1. RESPONSABILITA’ DEL REPERIMENTO DI ORGANI.
1. Ogni regione e’ responsabile per l’attuazione ed il supporto di politiche sanitarie
che consentano di incrementare il reperimento di organi a favore dei propri
cittadini in attesa di trapianto. 2. Ogni regione o aggregazione interregionale,
in proprio e in collaborazione con le regioni afferenti allo stesso coordinamento
interregionale, e’ altresi’ responsabile del reperimento degli organi
per i pazienti iscritti nelle liste di attesa dei centri trapianto del relativo ambito
territoriale.
2. CRITERI DI OFFERTA E SCAMBIO DEGLI ORGANI PRELEVATI.
1. Gli organi prelevati in ciascuna regione o aggregazione interregionale vengono
prioritariamente offerti a pazienti iscritti nelle liste di attesa dell’area servita.
2. In caso di assegnazione prioritaria di reni a pazienti iscritti in altre aree (in base
a protocolli concordati per pazienti in situazione di urgenza o a difficile trapiantabilita’
- vedi punto 3.12), l’area ricevente e’ tenuta a restituire un organo
all’area cedente secondo protocolli concordati tra i CIR ed il CNT.
3. Gli organi non utilizzati in una regione o aggregazione interregionale (eccedenze)

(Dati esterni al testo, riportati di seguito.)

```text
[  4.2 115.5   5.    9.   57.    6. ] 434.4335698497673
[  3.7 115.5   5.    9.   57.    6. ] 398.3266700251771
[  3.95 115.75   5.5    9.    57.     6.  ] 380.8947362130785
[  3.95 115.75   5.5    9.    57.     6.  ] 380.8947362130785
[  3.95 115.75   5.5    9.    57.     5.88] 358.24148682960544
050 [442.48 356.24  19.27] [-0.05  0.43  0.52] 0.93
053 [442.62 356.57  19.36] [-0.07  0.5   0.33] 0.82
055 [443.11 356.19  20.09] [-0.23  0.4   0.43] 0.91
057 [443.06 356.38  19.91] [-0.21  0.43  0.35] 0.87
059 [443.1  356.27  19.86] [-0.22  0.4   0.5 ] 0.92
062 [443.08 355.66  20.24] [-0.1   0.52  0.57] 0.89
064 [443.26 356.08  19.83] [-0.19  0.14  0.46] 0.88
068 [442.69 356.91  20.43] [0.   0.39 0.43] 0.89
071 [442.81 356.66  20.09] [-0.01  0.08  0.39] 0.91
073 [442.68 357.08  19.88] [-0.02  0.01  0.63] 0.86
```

sono offerti ad altre aree. In questo caso l’area ricevente non e’ tenuta
alla restituzione.
3. COMPOSIZIONE DELLE LISTE DI ATTESA.
1. Ogni paziente puo’ iscriversi nelle lista di attesa di un Centro trapianti della
regione di residenza e di un altro Centro trapianti del territorio nazionale, di sua
libera scelta. Se la regione di residenza effettua un numero di donazioni inferiore
a cinque donatori per milione di abitanti, il paziente puo’ iscriversi, oltre
che nel Centro dell’area di residenza, in due altri centri di Sua scelta (tre
iscrizioni complessive).
2. L’insieme delle liste dei centri trapianto di una regione o di una aggregazione
interregionale costituisce la lista di attesa della regione o dell’aggregazione
interregionale.
3. L’iscrizione nelle liste di attesa viene effettuata dai centri di trapianto nel rispetto
delle indicazioni del Centro regionale o interregionale.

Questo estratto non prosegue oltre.